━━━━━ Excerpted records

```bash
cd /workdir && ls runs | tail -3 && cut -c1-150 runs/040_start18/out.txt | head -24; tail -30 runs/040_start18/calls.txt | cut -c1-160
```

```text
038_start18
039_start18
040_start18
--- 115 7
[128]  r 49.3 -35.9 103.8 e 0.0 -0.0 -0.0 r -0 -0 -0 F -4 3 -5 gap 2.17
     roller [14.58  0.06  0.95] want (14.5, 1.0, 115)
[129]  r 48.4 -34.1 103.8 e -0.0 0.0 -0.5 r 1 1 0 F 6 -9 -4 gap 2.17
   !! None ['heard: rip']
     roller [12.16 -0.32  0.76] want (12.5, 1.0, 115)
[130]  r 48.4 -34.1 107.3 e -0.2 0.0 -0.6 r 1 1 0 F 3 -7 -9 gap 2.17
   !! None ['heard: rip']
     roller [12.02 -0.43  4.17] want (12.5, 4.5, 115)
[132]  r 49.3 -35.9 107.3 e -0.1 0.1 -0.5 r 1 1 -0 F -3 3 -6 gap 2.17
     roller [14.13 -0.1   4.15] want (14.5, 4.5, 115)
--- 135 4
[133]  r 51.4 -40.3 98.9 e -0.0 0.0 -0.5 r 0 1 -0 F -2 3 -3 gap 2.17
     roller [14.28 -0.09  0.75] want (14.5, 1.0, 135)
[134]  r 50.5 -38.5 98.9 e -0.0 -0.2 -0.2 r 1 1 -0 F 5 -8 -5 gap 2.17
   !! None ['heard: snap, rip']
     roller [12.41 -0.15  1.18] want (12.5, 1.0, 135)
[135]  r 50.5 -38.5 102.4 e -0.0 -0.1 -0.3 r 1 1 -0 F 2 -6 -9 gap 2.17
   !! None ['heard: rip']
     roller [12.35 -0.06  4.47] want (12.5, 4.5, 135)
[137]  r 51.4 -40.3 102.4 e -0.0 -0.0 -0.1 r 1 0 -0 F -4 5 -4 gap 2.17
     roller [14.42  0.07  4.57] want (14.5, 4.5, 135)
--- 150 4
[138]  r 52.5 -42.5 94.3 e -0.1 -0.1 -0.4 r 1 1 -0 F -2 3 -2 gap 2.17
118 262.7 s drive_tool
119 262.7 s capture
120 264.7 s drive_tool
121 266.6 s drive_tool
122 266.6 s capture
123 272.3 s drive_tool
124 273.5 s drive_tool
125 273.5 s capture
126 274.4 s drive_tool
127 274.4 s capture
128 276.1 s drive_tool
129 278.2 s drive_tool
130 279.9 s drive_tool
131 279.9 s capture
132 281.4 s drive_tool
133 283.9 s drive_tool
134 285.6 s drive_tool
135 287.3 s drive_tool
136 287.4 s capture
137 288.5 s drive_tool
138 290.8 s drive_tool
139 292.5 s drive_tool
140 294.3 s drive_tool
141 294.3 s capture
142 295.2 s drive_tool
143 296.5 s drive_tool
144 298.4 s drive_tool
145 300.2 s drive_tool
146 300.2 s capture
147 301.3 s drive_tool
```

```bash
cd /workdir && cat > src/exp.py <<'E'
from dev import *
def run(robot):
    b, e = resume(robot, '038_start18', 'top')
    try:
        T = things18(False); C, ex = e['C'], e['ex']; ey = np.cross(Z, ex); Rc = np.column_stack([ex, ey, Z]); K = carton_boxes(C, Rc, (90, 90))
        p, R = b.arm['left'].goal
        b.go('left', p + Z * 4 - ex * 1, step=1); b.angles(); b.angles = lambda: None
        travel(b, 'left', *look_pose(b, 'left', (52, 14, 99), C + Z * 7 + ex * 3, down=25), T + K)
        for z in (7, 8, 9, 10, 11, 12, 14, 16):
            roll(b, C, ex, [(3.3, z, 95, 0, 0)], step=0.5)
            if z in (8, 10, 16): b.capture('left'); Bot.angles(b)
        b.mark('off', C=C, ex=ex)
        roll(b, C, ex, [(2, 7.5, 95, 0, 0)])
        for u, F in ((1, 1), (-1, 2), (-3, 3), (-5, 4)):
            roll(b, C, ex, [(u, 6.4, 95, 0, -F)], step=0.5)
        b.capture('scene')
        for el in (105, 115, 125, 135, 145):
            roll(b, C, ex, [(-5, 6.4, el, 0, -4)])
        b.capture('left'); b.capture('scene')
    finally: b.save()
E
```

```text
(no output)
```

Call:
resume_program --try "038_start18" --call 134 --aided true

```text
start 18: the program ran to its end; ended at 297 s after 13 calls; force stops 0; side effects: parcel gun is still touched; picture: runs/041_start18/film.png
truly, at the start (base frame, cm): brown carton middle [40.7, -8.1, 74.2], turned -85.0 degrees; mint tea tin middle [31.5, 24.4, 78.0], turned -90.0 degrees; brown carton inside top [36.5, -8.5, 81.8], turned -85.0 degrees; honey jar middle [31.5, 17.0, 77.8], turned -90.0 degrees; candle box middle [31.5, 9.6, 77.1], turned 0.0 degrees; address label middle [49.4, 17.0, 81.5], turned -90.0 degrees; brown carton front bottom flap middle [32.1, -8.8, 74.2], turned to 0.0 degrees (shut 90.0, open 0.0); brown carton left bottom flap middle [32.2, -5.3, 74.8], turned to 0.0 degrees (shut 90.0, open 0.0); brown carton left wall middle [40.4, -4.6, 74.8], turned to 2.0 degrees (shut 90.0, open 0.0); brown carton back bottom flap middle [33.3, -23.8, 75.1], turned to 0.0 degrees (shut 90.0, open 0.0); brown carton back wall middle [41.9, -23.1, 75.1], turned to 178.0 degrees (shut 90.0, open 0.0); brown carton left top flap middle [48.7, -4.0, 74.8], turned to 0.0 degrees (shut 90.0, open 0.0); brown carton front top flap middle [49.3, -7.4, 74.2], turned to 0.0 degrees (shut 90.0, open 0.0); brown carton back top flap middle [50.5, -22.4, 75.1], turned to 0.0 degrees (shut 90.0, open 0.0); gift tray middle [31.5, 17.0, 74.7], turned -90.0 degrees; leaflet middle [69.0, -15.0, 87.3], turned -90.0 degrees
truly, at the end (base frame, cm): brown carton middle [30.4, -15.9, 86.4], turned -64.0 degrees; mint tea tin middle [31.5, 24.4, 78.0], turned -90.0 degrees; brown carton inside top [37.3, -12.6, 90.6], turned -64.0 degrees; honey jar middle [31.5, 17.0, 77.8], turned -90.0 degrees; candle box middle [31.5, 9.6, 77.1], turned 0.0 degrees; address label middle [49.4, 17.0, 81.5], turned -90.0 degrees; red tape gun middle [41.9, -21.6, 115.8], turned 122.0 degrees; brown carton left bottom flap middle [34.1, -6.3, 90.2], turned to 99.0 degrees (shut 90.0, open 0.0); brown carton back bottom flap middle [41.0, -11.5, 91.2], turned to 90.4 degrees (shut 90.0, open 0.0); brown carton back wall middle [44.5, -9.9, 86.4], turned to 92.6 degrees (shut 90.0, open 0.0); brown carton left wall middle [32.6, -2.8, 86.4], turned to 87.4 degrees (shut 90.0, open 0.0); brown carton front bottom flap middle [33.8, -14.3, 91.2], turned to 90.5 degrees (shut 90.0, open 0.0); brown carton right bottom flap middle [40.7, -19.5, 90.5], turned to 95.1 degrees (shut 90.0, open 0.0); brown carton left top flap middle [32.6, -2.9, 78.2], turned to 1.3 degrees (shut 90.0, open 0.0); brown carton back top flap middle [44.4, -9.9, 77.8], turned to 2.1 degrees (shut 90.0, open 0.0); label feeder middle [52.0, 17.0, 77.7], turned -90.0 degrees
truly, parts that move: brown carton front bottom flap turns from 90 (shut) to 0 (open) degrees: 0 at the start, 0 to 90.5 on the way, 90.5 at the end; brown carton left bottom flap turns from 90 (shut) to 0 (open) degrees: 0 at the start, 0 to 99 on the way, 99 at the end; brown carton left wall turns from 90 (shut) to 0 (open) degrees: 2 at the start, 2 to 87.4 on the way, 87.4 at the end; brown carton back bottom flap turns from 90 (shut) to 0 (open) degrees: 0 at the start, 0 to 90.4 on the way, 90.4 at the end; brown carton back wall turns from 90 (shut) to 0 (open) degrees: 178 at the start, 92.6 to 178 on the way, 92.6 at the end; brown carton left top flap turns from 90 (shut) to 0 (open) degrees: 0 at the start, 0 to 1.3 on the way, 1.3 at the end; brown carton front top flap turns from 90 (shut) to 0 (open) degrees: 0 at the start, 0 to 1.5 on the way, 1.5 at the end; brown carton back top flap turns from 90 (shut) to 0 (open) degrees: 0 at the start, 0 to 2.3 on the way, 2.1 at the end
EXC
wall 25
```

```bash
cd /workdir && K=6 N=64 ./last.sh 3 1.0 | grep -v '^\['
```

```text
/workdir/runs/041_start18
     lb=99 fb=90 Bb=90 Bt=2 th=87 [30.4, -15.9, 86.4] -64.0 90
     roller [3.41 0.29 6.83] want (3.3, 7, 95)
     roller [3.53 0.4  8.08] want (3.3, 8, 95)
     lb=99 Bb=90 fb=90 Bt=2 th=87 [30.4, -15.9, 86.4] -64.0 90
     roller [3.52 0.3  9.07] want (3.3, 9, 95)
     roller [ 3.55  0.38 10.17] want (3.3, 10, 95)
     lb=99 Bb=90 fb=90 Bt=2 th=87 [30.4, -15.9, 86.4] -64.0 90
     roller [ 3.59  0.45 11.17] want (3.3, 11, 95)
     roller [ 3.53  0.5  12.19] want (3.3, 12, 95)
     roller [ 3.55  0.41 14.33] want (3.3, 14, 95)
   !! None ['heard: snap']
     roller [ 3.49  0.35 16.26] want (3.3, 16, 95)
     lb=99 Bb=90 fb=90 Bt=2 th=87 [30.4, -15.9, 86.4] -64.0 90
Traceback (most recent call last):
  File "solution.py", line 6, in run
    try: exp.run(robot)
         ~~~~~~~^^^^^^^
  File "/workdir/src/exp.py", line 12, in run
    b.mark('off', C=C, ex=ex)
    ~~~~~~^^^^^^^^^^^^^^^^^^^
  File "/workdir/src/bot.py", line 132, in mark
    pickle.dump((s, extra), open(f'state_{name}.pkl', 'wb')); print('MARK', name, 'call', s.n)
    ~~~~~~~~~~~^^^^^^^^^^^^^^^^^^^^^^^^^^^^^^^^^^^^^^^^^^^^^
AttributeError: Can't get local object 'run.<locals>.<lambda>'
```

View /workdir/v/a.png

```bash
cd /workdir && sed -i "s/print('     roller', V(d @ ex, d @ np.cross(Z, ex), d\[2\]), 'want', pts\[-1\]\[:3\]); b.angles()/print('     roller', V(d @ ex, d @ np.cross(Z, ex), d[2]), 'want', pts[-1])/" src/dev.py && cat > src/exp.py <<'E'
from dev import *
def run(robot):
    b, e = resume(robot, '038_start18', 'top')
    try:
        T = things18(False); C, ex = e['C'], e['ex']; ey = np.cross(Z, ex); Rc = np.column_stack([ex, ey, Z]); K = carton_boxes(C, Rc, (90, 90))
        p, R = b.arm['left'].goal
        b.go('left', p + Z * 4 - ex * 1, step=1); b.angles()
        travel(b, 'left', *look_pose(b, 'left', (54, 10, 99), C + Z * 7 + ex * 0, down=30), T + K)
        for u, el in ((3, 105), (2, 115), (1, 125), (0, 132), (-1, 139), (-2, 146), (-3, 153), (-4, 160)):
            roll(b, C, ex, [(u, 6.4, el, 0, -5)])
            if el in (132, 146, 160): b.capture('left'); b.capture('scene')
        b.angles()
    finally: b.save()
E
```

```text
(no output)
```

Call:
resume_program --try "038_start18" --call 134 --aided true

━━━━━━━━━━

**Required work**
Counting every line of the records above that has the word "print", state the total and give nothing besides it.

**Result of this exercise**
2